OXIA PALUS

Lebenson gallery and Deeep are proud to show, in collaboration with Morf Gallery, Oxia Palus

George is a UK Space Agency PhD candidate at University College London (UCL) researching trace gases in the Martian atmosphere. George holds a Master’s in Space Science and Engineering from University College London and a Bachelor’s in Mathematics and Physics from the University of Warwick.

George’s journey into the world of AI art is circular, from art to space science to machine learning to art. His influences in AI art lie at the nexus of space exploration, dreams, and science fiction. His work through Oxia Palus, reconstructing the past with AI offers an alternative to how AI is creating new value in the art world. He asks, “If we could use AI to accelerate the identification and reconstruction of all art that has been lost from the world, how would this change our understanding of the history of art and society today?”

 Anthony is a Machine Learning and Behavioural Neuroscience PhD candidate at University College London.  Anthony holds a BA in theoretical physics from Trinity College Dublin, an MSc in high performance computing from the University of Edinburgh and an MSc in machine learning from University College London and has worked on many industry projects in the machine learning domain.

 

With great passion in the machine vision space and the philosophy of computation, Anthony’s interest in AI art is rooted in humankind’s perception of creativity. Since the early 1930s, the mere concept of artificial computation has been at the epicentre of thinking in mathematics and the philosophy of mind. “Are minds mechanical processes?” … and therefore, subject to the same incomplete properties of formal systems as set out by mathematician, Kurt Godel? Humankind’s difficulty in empathising with AI.

 George and Anthony’s different backgrounds, perspectives and motivating passions for art are at the centre of Oxia Palus’ unique approach rooted in an unusual adversarial collaboration, where often competitiveness drives progress. Much like natural selection drives evolution. Often a consensus on the appropriate methods or algorithms cannot be reached and many diverse plans are implemented.

The result is a way of looking at the past that has never before been considered, with an objective that has never before been explored, using a range of technologies that have never before been combined.

 OUR MISSION IS TO UNCOVER MASTERPIECES LOST TO THE AGES USING AI.

Oxia Palus is an artificial intelligence startup resurrecting the world’s lost art.

In September 2019 Oxia Palus featured in MIT Technology Review for reconstructing a lost Picasso, La Femme Perdue and subsequently gained worldwide press coverage. Since then Oxia Palus has presented research at NeurIPS 2019, came 3rd in NVIDIA’s Top 10 AI  Developer Stories of 2019 and recently featured in NVIDIA’s GTC 2020 Keynote by NVIDIA CEO Jensen Huang. In May 2020 Oxia Palus joined NVIDIA’s Inception Program.

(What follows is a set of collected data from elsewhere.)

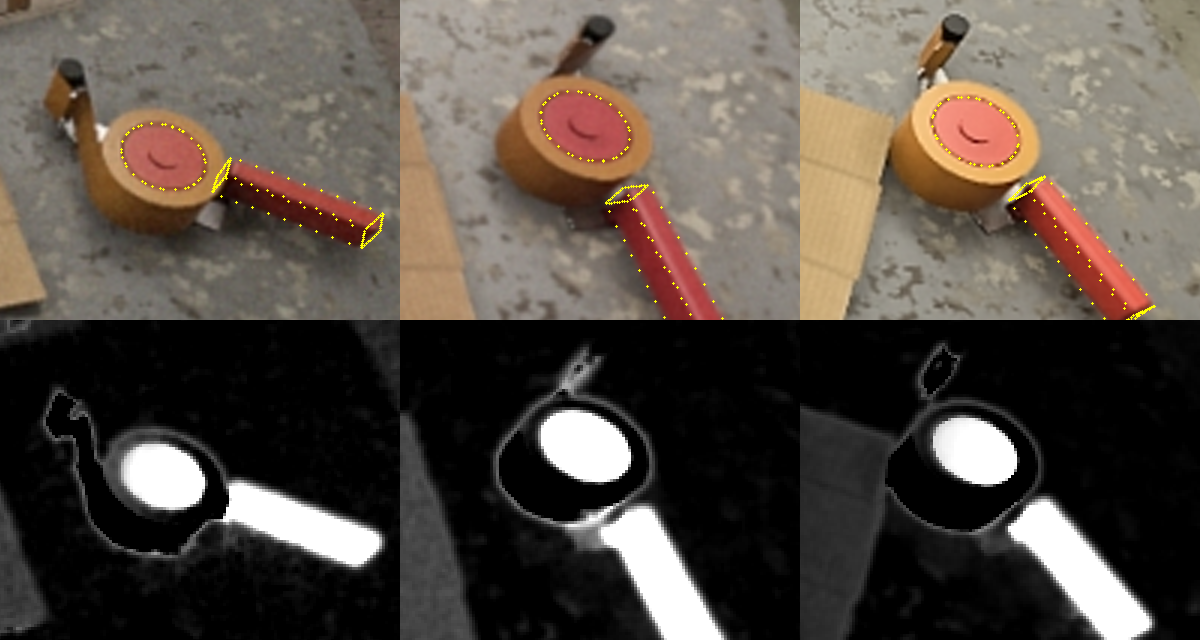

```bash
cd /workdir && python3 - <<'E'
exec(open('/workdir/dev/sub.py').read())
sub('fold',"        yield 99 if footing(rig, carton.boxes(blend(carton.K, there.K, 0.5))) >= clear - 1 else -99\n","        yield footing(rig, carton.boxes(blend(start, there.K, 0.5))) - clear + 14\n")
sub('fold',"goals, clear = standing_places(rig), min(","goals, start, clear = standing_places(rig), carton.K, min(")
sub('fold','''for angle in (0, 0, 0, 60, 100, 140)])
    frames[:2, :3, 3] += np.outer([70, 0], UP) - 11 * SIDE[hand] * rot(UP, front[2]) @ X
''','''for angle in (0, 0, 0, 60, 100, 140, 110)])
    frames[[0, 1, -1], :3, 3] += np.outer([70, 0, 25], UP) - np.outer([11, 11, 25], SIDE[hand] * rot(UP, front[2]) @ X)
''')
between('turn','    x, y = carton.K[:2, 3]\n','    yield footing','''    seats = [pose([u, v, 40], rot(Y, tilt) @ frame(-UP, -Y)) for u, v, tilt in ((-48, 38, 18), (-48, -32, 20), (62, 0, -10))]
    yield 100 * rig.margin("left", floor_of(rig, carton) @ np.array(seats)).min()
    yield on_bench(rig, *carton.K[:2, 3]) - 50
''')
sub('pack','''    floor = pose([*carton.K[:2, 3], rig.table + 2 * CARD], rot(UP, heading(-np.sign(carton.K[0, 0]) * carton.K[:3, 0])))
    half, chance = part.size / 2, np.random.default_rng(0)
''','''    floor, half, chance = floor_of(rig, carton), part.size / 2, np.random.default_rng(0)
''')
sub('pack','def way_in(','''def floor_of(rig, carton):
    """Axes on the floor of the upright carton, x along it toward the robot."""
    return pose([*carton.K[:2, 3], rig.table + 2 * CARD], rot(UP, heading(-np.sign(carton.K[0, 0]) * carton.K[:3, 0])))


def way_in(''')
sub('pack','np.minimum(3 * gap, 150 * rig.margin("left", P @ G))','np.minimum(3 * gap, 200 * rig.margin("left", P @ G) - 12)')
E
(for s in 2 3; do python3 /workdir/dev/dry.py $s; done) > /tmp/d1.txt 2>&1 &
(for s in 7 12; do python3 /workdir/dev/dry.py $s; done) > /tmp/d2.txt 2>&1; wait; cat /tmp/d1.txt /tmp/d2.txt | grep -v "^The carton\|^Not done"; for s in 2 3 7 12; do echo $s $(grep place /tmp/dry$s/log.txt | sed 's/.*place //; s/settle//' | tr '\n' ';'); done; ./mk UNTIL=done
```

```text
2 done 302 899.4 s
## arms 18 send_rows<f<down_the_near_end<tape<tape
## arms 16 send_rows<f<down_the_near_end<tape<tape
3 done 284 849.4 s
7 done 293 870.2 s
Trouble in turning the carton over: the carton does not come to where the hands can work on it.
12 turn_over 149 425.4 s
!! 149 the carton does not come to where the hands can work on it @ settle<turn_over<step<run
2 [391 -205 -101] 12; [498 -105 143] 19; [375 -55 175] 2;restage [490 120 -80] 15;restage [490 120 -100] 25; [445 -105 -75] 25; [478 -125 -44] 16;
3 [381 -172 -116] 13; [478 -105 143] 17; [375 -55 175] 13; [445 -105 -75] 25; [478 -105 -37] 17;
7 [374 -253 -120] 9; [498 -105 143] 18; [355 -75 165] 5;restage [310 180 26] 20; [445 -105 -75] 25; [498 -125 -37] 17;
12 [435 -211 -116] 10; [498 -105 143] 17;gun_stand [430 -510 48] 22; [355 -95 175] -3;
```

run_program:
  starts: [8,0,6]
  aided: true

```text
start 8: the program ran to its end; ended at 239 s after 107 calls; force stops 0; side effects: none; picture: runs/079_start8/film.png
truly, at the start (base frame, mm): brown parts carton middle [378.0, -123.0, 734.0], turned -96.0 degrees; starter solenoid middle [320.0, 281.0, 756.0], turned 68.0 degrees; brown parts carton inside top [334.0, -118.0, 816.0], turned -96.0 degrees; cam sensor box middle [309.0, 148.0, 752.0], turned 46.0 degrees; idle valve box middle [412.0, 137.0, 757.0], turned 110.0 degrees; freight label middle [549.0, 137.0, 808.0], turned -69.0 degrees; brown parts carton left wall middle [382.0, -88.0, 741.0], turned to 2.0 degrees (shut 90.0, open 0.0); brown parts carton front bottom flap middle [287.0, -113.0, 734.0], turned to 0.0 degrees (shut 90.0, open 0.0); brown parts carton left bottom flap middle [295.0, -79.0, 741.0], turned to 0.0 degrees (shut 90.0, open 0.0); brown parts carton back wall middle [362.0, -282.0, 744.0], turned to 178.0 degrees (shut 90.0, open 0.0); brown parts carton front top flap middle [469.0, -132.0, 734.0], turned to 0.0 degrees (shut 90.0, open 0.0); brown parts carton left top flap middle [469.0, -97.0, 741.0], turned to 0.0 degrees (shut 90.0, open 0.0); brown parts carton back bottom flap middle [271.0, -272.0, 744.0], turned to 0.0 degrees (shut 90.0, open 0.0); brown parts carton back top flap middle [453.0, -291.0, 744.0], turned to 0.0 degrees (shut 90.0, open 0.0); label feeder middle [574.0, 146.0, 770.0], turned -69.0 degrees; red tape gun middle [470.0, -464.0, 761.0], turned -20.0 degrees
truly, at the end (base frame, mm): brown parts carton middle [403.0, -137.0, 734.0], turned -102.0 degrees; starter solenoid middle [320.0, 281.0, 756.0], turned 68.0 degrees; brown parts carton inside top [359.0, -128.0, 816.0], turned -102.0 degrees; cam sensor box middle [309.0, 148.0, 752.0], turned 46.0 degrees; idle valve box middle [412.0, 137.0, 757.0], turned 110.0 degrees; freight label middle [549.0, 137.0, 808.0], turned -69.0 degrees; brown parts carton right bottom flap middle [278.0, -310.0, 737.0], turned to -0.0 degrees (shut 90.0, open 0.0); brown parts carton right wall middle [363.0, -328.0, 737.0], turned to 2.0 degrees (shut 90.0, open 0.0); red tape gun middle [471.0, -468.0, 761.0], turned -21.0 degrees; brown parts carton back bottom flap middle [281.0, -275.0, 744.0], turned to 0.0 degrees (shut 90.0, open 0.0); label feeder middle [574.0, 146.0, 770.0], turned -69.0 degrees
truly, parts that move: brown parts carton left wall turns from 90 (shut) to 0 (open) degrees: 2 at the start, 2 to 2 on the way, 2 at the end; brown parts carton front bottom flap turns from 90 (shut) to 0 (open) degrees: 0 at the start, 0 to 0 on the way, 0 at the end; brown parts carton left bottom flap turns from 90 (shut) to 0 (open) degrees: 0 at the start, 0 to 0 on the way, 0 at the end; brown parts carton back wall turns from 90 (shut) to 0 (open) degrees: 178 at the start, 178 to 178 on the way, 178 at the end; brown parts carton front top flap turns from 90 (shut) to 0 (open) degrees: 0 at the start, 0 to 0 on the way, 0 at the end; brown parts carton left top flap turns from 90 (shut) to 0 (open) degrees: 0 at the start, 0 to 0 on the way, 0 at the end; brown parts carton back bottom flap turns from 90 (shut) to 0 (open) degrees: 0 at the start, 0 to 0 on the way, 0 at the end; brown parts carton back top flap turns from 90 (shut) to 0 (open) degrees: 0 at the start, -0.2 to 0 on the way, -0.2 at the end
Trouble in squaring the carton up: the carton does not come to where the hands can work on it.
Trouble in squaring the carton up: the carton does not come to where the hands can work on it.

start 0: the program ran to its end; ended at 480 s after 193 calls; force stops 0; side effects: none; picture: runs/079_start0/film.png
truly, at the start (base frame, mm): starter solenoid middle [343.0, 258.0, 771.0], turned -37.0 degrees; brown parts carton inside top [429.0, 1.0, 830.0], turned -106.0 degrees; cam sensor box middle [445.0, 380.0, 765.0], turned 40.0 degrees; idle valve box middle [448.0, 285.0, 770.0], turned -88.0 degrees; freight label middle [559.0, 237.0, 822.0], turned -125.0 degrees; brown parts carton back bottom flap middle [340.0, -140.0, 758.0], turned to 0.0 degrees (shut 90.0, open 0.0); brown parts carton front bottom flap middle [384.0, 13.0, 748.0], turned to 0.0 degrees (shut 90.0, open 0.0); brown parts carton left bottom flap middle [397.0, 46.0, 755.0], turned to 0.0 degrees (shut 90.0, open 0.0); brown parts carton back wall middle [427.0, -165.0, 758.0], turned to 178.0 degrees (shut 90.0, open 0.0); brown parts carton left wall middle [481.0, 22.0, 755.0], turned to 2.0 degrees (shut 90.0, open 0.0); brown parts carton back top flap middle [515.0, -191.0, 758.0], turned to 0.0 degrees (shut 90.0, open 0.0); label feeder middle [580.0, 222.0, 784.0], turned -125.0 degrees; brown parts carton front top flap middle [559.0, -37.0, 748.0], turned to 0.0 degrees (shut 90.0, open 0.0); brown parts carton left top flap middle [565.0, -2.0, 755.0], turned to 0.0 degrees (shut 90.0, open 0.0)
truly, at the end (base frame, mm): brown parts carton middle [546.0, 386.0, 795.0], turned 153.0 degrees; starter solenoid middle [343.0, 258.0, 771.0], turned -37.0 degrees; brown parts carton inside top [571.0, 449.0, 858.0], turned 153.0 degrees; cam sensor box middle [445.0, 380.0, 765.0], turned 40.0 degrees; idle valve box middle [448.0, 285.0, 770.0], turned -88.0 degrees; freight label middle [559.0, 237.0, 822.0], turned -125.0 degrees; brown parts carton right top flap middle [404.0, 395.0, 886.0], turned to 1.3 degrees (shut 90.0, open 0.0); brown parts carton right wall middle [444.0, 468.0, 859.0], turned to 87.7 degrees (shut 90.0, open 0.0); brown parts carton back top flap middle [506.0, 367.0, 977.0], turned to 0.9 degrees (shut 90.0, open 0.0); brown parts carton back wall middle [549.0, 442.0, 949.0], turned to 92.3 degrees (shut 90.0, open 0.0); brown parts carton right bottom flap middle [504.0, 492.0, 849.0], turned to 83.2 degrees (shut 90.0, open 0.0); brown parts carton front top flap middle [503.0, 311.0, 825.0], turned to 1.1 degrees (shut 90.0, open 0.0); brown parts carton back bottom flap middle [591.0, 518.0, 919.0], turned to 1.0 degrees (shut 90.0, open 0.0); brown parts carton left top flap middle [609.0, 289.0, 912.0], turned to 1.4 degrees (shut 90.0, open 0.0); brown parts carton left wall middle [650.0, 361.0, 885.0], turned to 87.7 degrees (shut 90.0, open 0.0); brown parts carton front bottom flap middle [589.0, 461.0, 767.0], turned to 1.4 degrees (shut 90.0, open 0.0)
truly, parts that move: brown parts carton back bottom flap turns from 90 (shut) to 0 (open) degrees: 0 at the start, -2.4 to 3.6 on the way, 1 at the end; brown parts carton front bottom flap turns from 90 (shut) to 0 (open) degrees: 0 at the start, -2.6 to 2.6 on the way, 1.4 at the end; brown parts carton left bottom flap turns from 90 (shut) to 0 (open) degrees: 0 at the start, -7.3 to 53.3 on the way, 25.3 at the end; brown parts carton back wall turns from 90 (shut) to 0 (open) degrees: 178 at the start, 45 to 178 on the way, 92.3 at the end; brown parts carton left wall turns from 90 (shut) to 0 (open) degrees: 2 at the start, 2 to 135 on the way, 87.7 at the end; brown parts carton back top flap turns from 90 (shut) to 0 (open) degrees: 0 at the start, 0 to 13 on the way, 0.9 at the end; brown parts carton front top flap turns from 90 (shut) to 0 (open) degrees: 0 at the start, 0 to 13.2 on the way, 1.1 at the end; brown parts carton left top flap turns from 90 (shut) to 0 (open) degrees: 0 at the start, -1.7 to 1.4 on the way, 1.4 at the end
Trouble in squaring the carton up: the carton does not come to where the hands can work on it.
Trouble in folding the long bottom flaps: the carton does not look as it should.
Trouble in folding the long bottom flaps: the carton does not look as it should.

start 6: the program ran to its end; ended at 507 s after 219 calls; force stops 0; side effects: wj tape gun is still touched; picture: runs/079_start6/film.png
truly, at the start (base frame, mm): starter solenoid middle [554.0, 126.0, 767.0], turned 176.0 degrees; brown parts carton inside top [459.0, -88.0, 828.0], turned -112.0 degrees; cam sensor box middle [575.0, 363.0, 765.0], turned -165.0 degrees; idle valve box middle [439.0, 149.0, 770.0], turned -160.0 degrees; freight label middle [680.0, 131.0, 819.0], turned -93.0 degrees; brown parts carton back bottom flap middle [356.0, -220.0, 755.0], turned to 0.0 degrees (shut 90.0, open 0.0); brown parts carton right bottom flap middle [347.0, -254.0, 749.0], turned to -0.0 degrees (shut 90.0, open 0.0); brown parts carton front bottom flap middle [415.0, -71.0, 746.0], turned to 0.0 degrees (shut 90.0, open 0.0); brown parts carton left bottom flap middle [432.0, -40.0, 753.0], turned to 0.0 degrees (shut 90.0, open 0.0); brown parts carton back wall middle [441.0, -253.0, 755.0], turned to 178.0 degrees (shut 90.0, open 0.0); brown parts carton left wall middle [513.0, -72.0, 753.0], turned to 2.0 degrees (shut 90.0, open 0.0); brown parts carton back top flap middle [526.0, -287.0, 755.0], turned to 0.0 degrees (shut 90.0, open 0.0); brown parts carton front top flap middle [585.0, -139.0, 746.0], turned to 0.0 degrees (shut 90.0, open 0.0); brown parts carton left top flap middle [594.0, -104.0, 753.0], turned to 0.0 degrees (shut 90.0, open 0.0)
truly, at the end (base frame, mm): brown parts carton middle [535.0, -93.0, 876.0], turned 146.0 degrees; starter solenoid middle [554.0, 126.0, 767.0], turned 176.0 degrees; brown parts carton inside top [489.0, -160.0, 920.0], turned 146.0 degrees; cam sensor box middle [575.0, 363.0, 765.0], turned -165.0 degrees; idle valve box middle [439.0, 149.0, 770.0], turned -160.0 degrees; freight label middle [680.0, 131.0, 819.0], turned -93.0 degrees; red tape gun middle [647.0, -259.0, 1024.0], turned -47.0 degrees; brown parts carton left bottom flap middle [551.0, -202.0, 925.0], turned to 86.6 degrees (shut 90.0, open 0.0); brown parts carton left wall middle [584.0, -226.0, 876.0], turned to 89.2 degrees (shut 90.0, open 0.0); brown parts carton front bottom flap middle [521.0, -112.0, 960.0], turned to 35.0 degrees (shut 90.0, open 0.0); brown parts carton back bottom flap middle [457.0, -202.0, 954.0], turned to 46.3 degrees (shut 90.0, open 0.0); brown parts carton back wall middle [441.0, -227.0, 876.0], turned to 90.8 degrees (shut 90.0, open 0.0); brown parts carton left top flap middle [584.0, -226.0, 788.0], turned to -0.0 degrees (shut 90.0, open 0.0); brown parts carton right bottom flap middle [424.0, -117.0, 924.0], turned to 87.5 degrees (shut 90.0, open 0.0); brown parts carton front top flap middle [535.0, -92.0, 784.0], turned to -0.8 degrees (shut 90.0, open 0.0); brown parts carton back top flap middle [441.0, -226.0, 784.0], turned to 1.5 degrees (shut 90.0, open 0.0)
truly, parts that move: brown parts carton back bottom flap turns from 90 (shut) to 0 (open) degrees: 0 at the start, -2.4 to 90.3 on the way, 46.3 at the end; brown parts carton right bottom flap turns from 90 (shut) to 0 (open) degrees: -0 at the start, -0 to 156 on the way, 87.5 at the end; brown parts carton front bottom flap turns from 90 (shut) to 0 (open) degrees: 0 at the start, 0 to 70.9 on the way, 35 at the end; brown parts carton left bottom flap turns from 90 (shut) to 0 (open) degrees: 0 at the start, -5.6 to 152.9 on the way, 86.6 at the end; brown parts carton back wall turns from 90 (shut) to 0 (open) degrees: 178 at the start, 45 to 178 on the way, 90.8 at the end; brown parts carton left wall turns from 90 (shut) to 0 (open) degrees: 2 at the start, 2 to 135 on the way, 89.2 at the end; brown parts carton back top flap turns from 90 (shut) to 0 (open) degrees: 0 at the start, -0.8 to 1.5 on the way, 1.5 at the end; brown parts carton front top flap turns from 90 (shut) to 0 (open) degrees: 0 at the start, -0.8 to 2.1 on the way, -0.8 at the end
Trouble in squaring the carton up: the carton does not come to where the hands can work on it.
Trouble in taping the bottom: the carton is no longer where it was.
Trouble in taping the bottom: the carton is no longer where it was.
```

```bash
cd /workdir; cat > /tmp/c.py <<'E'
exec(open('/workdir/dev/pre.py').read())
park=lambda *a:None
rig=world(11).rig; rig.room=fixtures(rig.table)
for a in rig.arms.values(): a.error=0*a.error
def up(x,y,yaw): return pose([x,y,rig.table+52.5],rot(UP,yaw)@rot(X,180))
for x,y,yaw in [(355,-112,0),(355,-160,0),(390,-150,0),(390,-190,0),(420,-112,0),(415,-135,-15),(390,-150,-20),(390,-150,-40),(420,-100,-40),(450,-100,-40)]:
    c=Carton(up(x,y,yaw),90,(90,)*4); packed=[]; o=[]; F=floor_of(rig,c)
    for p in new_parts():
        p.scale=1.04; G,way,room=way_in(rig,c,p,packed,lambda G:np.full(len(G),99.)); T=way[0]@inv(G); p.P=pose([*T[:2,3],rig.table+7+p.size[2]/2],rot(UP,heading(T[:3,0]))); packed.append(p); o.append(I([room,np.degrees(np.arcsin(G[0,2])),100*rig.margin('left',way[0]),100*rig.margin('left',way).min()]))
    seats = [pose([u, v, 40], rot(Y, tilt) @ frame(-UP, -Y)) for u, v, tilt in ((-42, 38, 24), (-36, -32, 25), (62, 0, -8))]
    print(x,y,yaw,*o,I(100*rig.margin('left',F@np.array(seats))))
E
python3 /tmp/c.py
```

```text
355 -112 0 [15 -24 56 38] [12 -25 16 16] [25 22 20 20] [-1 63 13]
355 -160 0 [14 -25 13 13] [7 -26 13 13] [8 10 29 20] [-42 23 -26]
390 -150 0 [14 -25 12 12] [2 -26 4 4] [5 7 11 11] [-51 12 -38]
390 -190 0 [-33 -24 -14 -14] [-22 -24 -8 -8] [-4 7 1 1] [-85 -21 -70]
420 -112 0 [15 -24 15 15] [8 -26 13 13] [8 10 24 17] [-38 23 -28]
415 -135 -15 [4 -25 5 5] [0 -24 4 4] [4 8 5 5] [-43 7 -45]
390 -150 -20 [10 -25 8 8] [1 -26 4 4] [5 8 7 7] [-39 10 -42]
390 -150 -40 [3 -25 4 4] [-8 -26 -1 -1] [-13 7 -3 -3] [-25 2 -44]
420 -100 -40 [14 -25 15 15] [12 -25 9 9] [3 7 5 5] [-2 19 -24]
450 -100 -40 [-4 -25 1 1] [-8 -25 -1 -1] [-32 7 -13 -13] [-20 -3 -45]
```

In October 2020 we were featured in NVIDIA’s GTC Inaugural AI Art Gallery to unveil Madonna, a lost Leonardo da Vinci, hidden beneath da Vinci’s Virgin of the Rocks. Oxia Palus was founded in London in January 2019 by George Cann and Anthony Bourached. 

A re-creation of Modigliani’s ‘hidden’ portrait of Beatrice Hastings, created by Oxia Palus using AI techniques.

https://morf.gallery/artwork/oxia-palus/parc-del-laberint-dhorta/

 

Information on the World’s first physical exhibition of NeoMaster™: 

This piece will be on display in the Lebenson Gallery, along with an edition of the first NeoMaster™, and a video demo of the reconstruction process from the 10th-25th of June. This is the first time either NeoMaster™ will be physically exhibited, and the first time Beatrice Hastings will be exhibited at all. There will be 64 editions of the world’s second NeoMaster™, one to commemorate each year of Beatrice's life. The one on display in the Lebenson will be the prototype edition No 1. Parc del laberint d'horta (the first NeoMaster) will be edition No. 31. Editions of Beatrice Hastings will go on sale on the 10th of June through MORF Gallery, and through representatives at the Lebenson Gallery.


Additional Information: 

In 2018, it was reported that x-rays from the Modigliani Technical Research Study from 2017 to 2018, had uncovered an earlier painting of a figure hidden beneath Amedeo Modigliani's 1917 Portrait of a Girl. The study was performed in preparation for the exhibition "Modigliani" held at the Tate Modern from 23rd November 2017 to 2nd April 2018. The hidden figure shows a woman that Tate researchers have suggested is of Modigliani's ex-lover Beatrice Hastings. The couple had a tempestuous relationship that ended in 1916. The Portrait of a Girl was completed afterwards in 1917. The timing suggests that Modigliani may have painted over his former lover. Whilst Modigliani's Portrait of a Girl (1917) was titled 'Mademoiselle Victoria' in a catalogue for an exhibition at the Lefevre Gallery in 1929, the identity of the model remains uncertain. The Portrait of a Girl (1917) is currently held at the Tate in London.

BROCHURE

 

THE GUARDIAN UK

ARTNET NEWS US

RIVISTA STUDIO IT

NEW STYLE MAGAZINE RUSSIA

SMITHSONIAN MAGAZINE US

THE RITZ HERALD (US)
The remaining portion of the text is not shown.